How many robots will get G39 fouls during Autonomous?
G39 ROBOTS are prohibited from launching BOULDERS unless they are in contact with the opponent’s TOWER or carpet in the opponent’s COURTYARD, and not in contact with any other carpet. Violation: TECH FOUL per BOULDER
A robot gets stuck on the Defense, and then blindly shoots the boulder.
I’ll have to tell the programmers to check their position, and do not shoot if not in the right place.
This is harder than you think. Unless your vision system can accurately tell distance (and therefore derive your position on the field), there isn’t much your programmers can do. Most defences like the Rough Terrain or Ramparts will render encoders basically useless until you’re on flat ground again.
That being said, I think a lot of teams will get stuck on defences, or read their position inaccurately, during autonomous. However, some teams may have a way to mitigate this
Quote:
Originally Posted by rich2202
I’ll have to tell the programmers to check their position, and do not shoot if not in the right place.
This is harder than you think. Unless your vision system can accurately tell distance (and therefore derive your position on the field), there isn’t much your programmers can do. Most defences like the Rough Terrain or Ramparts will render encoders basically useless until you’re on flat ground again.
That being said, I think a lot of teams will get stuck on defences, or read their position inaccurately, during autonomous. However, some teams may have a way to mitigate this
Everyone’s roboRIO has an accelerometer built into it.
If a team can’t use that to tell the difference between being flat on the floor or sitting on a defense before firing… I will be very sad.
I might even go around at events making sure every team that plans on shooting, that our team would play with in quals at least, can utilize that feature to ensure no fouls.
Accelerometer =/= Gyro. Although 2 dimensions worth of data can be derived from the accelerometer, for most teams, this is not worth the effort. The RoboRIO’s accelerometer has a lot of drift associated with it. This was also discussed Here
Even if a team decides to implement this, they still have to reorient to face the goal and shoot, for which they need to determine their distance and angle to the goal. If their vision is capable of this, it negates the need for a gyro in the first place.
You can be on a defence and still have acquired a valid vision tracking target. (i.e. middle defence). We’re trying to avoid that issue as much as possible
You don’t need a gyro to figure out if you’re on flat ground. You don’t need to integrate at all. When you’re stopped, check the accelerometer. The relative sizes of the X, Y, and Z axes will tell you the RoboRIO’s orientation. Unless the mounting has broken loose, you can then figure out the robot’s orientation.
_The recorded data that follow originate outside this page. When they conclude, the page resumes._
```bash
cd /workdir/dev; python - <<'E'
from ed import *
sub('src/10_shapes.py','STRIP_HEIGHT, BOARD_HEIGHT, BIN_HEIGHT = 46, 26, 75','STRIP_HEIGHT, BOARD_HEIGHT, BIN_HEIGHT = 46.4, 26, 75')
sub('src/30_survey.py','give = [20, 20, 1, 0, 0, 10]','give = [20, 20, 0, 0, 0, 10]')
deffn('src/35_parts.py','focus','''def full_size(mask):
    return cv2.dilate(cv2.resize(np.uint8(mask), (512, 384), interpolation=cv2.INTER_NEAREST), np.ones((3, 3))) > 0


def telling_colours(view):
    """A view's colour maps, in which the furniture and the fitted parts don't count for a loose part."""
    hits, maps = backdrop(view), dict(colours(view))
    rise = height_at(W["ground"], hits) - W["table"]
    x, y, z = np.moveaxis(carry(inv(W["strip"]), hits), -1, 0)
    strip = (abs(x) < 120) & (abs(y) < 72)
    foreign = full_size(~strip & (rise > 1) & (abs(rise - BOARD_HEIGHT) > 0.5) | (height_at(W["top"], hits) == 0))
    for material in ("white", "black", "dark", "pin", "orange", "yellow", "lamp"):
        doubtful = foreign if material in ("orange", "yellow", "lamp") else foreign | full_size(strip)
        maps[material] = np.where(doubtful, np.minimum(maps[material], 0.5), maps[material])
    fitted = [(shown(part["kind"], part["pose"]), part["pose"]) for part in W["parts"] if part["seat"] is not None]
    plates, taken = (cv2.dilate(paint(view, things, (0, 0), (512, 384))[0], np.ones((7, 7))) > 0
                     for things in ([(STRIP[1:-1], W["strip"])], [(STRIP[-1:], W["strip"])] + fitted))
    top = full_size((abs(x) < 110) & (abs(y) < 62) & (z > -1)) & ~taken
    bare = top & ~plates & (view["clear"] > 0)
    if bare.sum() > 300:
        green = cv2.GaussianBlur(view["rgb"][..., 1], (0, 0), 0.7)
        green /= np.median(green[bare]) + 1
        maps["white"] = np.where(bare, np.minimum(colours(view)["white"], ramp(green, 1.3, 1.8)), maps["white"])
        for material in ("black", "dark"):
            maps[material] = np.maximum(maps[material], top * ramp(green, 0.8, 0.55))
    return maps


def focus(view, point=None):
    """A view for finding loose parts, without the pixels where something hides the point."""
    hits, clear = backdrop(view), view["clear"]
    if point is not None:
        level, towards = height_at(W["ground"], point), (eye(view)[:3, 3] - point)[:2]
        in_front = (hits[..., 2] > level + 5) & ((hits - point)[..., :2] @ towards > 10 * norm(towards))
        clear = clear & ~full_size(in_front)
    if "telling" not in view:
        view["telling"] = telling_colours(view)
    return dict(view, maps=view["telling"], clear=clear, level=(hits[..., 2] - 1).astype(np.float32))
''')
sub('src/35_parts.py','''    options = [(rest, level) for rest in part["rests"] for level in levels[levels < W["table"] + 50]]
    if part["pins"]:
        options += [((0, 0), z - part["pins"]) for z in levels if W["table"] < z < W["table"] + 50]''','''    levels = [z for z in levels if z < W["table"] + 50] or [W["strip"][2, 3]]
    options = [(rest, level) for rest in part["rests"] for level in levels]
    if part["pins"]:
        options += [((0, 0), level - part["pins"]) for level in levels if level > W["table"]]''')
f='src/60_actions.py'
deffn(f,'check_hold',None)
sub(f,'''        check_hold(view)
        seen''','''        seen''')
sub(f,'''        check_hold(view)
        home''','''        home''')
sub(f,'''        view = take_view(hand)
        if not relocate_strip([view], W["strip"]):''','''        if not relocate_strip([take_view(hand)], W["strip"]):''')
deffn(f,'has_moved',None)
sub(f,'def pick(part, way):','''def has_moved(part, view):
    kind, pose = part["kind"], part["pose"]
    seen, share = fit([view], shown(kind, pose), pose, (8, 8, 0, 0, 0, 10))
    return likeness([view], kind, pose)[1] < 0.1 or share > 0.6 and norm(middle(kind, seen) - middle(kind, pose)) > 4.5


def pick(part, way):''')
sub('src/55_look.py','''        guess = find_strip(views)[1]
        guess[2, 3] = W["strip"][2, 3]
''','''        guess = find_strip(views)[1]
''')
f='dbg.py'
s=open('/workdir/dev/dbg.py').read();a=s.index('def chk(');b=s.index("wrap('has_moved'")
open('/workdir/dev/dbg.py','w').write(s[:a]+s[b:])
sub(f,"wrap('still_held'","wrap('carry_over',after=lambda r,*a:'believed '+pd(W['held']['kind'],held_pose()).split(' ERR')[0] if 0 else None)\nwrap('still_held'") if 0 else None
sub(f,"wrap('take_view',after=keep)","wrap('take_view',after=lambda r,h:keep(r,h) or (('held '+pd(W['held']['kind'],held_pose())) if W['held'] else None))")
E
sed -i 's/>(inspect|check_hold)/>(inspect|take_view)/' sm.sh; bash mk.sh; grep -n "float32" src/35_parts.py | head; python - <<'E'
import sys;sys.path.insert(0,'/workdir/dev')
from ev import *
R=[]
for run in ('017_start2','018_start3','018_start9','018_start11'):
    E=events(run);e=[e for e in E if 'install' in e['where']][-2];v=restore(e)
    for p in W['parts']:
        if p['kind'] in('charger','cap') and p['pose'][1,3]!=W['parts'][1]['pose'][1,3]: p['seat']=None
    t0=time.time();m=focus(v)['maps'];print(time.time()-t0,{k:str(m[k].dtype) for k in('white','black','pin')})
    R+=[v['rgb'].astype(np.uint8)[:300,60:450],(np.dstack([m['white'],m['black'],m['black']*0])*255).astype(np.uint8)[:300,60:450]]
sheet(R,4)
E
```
Shooting based on an integrated inertial navigation position is likely to be a waste of time. If you aren’t using vision code or otherwise aligning the robot to field elements, you’re unlikely to hit a high goal. At least practice this to find your shot percentage so you can figure out whether the extra five points when you make it is worth the time to track the boulder down when you miss.
Don’t just acquire a target; let it tell you where you are. The farther away you are, the smaller it shall appear. Don’t shoot if the target is too small.
I continue to think we are vastly overestimating the number of teams that will successfully shoot high goals in autonomous. This is one of many, many issues teams will have in doing so.
So this won’t be a big deal, if only because less than half a dozen teams per event will be successful in auton any way and other teams will stop trying to shoot.
It’s not quite this simple to tell if you are stuck on a defense though. Teams can still be trapped on defenses when their robots are parallel to the floor. This will be very common on the moat, and could still happen with many other defenses.
I don’t necessarily see the accelerometer as a viable option for getting reliable data in autonomous unless you plan on only crossing defenses with level surfaces (unlike the moat or rough terrain). Otherwise, you will find that the inaccuracy of the accelerometer will hinder your tracking of positions on the field.
Unless you just plan to use the accelerometer to sense when your robot has settled back down. Don’t need to know you are flat, just need to know you are not moving all over the place.
We have developed a great way to tell if we made it to the other side of the outer works so we don’t rely on encoders. Hint: The outerworks are a lot shinier than the carpet.